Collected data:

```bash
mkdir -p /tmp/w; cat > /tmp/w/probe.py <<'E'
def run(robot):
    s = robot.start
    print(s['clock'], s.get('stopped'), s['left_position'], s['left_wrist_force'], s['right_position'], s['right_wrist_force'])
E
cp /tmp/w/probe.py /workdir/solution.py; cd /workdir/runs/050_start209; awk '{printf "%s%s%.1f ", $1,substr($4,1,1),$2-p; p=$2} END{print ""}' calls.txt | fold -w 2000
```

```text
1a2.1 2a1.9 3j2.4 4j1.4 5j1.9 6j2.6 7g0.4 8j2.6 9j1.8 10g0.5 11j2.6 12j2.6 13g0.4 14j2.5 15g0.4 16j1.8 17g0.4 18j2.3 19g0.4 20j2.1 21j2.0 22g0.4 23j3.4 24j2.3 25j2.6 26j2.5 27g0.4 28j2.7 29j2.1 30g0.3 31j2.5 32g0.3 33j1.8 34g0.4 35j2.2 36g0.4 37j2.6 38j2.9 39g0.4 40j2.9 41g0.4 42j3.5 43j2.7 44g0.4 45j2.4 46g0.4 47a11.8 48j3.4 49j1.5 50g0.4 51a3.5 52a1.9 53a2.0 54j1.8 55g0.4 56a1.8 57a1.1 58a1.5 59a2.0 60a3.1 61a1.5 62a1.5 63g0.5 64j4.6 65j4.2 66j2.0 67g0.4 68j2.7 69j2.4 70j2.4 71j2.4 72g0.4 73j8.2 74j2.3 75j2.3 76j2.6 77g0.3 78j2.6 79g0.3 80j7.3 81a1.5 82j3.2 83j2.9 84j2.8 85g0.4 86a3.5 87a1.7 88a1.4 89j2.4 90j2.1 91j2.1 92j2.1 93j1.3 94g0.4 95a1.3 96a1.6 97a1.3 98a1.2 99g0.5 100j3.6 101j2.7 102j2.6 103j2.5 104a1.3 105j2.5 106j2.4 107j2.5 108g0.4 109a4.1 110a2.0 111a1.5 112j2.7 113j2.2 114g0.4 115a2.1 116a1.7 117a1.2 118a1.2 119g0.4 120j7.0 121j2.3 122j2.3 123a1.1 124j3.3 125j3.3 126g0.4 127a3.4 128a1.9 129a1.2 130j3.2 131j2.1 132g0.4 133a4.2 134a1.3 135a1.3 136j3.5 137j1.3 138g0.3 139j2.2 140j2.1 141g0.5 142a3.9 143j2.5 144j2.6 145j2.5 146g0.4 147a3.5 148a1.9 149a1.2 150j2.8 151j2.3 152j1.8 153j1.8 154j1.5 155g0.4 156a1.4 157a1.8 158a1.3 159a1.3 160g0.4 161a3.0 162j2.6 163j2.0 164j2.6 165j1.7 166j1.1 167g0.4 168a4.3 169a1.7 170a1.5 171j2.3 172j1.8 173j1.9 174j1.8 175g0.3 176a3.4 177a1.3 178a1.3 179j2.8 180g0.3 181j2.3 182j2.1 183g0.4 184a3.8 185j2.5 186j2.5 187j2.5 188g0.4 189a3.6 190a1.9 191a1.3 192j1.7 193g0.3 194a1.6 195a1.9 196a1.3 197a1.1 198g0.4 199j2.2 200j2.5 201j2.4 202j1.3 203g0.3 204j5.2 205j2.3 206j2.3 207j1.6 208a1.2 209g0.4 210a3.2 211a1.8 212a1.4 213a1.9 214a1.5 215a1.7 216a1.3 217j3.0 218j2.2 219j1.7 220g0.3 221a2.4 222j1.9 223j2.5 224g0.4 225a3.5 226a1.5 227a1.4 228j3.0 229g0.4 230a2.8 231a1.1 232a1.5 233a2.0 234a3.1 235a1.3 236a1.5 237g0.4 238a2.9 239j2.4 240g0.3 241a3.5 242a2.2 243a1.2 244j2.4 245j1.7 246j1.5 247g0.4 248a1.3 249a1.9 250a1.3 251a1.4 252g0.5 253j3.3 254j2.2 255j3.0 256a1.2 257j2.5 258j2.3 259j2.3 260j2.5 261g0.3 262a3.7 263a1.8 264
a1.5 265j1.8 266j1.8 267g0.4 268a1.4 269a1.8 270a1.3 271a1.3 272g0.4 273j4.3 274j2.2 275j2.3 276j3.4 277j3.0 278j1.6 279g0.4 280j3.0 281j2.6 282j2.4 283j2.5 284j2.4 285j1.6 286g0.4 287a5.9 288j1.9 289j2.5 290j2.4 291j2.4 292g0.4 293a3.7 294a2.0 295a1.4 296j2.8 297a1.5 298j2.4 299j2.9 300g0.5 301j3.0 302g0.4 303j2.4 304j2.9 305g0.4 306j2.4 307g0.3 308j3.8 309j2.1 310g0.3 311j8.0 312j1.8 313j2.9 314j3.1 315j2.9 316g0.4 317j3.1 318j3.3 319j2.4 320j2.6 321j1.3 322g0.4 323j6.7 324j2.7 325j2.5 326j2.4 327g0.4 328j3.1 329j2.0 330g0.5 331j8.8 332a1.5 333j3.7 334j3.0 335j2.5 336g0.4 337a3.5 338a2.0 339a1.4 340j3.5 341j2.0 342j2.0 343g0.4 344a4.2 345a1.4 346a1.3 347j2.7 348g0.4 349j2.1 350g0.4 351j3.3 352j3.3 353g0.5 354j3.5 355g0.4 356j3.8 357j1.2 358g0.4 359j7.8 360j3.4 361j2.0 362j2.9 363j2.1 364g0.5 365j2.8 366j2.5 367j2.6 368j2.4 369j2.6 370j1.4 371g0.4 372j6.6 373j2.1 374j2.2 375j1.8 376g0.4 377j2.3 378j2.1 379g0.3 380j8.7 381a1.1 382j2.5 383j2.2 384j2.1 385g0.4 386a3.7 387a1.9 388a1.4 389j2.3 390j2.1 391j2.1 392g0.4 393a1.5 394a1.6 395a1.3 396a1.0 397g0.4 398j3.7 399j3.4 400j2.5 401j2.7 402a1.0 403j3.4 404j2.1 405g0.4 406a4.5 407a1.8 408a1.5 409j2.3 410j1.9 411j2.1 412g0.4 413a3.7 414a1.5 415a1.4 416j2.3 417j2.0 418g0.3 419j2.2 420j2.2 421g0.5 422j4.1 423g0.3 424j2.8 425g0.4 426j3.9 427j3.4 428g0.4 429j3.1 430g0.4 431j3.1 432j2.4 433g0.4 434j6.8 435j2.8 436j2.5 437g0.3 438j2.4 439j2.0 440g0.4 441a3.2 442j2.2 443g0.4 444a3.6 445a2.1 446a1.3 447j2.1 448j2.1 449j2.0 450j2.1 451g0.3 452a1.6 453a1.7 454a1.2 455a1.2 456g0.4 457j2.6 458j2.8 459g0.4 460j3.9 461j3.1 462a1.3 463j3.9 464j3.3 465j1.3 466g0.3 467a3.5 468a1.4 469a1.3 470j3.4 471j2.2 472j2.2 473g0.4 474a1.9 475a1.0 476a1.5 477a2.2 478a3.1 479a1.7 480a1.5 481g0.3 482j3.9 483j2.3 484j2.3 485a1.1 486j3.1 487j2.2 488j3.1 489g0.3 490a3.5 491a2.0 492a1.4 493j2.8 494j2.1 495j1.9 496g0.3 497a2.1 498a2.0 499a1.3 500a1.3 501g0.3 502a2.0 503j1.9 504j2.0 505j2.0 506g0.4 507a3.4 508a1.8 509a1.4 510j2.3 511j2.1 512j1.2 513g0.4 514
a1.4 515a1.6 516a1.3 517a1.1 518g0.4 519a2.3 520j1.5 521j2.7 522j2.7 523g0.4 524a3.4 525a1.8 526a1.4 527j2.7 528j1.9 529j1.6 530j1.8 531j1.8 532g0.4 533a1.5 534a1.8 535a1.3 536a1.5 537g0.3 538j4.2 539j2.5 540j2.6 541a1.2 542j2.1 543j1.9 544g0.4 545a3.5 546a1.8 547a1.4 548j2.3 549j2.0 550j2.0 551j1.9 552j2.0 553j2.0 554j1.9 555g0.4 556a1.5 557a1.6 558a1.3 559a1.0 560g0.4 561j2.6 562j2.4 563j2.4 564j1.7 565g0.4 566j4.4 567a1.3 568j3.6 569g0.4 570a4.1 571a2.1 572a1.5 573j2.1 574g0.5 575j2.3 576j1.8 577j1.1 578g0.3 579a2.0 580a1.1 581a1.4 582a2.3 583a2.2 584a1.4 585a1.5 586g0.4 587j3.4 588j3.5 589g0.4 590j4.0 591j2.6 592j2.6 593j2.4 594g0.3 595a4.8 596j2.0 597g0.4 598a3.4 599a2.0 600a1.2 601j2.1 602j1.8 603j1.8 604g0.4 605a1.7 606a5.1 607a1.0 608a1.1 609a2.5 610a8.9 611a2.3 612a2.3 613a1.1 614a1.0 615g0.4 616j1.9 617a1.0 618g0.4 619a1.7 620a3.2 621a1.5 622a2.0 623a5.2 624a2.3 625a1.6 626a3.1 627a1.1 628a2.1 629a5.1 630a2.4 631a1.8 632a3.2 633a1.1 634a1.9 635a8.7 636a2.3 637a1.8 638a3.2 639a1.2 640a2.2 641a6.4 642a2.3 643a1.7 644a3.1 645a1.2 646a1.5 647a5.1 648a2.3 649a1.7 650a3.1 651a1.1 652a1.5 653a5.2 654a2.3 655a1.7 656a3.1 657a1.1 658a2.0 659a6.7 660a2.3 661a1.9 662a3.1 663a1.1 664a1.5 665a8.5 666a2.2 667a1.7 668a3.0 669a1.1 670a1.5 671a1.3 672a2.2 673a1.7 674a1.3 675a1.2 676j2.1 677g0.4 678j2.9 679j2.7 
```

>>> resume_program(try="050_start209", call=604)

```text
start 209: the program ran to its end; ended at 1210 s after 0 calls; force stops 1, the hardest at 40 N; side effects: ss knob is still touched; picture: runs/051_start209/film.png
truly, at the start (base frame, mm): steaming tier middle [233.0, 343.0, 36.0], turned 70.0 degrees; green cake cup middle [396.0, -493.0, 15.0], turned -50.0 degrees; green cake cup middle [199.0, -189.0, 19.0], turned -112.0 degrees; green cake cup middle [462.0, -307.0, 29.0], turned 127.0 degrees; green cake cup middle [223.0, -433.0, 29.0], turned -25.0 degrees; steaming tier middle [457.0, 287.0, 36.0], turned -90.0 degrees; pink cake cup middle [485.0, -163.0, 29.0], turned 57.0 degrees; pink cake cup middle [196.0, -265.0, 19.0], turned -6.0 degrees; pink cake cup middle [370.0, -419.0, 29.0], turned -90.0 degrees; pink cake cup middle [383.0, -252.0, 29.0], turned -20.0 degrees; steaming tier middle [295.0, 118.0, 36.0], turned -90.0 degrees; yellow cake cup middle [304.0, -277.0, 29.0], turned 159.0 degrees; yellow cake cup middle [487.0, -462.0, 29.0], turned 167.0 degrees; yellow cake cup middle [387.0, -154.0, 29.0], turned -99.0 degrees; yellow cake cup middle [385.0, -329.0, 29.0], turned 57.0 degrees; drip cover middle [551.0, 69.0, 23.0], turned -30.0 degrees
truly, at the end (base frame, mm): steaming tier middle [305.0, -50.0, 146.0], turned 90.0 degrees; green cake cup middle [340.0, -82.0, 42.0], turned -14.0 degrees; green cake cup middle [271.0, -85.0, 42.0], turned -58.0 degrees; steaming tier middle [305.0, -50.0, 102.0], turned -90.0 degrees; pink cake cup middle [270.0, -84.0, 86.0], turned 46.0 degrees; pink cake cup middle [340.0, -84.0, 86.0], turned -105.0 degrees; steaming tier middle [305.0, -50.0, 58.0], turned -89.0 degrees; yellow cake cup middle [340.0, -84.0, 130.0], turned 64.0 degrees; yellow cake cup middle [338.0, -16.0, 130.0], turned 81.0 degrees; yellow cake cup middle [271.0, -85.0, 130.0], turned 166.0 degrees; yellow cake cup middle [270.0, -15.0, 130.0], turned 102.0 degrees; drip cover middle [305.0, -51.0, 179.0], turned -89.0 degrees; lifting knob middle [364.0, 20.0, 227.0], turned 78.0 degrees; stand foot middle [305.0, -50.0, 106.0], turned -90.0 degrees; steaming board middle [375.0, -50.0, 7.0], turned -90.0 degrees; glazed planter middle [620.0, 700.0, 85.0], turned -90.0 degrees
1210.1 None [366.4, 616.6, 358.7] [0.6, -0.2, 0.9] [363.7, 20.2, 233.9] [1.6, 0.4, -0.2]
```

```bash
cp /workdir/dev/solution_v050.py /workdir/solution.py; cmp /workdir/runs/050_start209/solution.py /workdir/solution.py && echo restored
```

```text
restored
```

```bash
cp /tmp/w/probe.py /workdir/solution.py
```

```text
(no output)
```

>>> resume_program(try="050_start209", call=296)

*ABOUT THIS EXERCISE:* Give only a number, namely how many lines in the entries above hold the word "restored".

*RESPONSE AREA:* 2